The theoretical reason to expect that age structure matters to economic development is the existence of an economic life cycle that strongly influences the behaviour of people as they go from childhood to adulthood and old age. From this follows that a population might create very different economic conditions, depending on which age group that predominates population growth: children,adults or the old aged.

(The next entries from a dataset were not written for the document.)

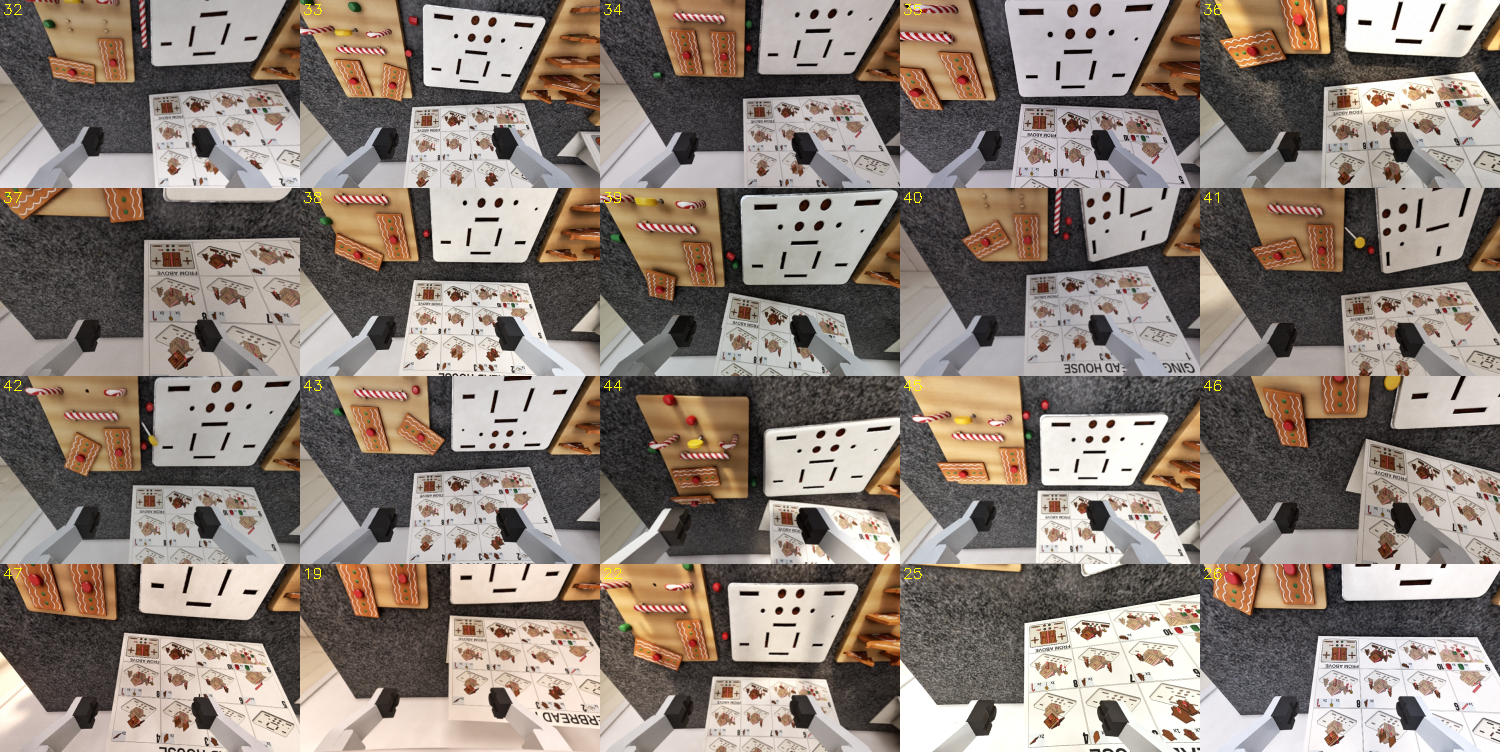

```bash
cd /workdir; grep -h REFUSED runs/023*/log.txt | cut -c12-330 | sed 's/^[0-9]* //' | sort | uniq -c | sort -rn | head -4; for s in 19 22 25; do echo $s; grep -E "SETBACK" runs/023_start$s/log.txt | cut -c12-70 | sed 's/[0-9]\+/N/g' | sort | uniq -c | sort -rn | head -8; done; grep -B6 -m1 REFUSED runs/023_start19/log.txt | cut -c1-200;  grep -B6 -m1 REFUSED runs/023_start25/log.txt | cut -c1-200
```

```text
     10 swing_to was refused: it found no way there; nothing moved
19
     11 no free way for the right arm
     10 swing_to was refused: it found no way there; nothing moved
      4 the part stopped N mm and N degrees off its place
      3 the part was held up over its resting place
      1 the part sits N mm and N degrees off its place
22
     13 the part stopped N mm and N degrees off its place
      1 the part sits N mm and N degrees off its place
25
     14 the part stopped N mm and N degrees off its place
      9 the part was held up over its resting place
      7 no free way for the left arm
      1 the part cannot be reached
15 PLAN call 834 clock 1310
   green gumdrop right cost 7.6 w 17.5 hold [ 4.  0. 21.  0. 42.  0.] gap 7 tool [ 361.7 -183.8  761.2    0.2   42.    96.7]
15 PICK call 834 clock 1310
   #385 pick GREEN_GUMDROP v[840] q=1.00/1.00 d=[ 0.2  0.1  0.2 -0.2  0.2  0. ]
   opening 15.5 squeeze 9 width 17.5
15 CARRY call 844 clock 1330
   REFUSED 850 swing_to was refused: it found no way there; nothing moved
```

Most important, from a life cycle perspective, is the indisputable fact that an individual's productive capacity varies over the life cycle. Newborn humans are unable to survive without the support of older, more able-bodied custodians. Many years of care, education and training are needed before children have acquired the productive potential of an average adult. Similarly, when people grow older, their individual productive capacity tends to decrease, until it finally falls short of what they need for survival. Towards the end of life, we are often as helpless as we were as newborn babies. By contrast, most adults have a capacity to produce more than they need for their own immediate survival. They are not only able to support themselves, but they also typically act as providers. Moreover, in the course of the life cycle, people acquire experience, and they also tend to build up savings. In consequence, middle aged people are often richer in resources that younger adults. All in all, the youngest and the oldest members of a society constitute an economic burden, while working adults – and in particular the middle aged – produce the surplus on which economic growth and development depend.
Source: Bo Malmberg and Lena Sommestad: Four Phases in the Demographic Transition
LINK

Initial response. I really like the categorisation of modern societies into four 'ages' - from child via mature adult to old age - as this once more seems to me to put the question of history and evolution back into economic theory. It also provides a nice angle from which to begin to reconsider all the long-wave stuff which seems to have plagued much of business cycle studies. One of the early problems I would identify is that it doesn't extrapolate very far about the fourth, and 'final' phase. Clearly this ageing stage produces a demographic structure which is then, in theory, perpetuating, ad infinitum. This raises all kinds of interesting and difficult question. After senility, what next? Not that I have anything special to offer here, I'm not trying to get into futuristic speculation - I'll leave that to Kurtzweil - but the existence of the problem needs noting, at least as a horizon. Of course, if it were given to us to know what lay out there, just over the horizon.....

But then again, life in the age of science might become devoid of interest. Maybe it's the very uncertainty of the thing that motivates us.

On a more mundane level, I can't help feeling that the recent debates we've been having about credit and the expansion of monetary aggregates may have something to add to the Malmberg story. It may not surprise you to know that I think credit and growth expectations need to be introduced, among other things. Also technological change and human capital. But what I'm saying, I think, is that we seem to have here a very interesting platform, which can be enormously helpful in getting to grips with things we've previously found it difficult to get to grips with, and which may help to structure our thoughts, but we're not there yet. Einstein held that any good theory should be kept simple, but no more simple than the reality itself required.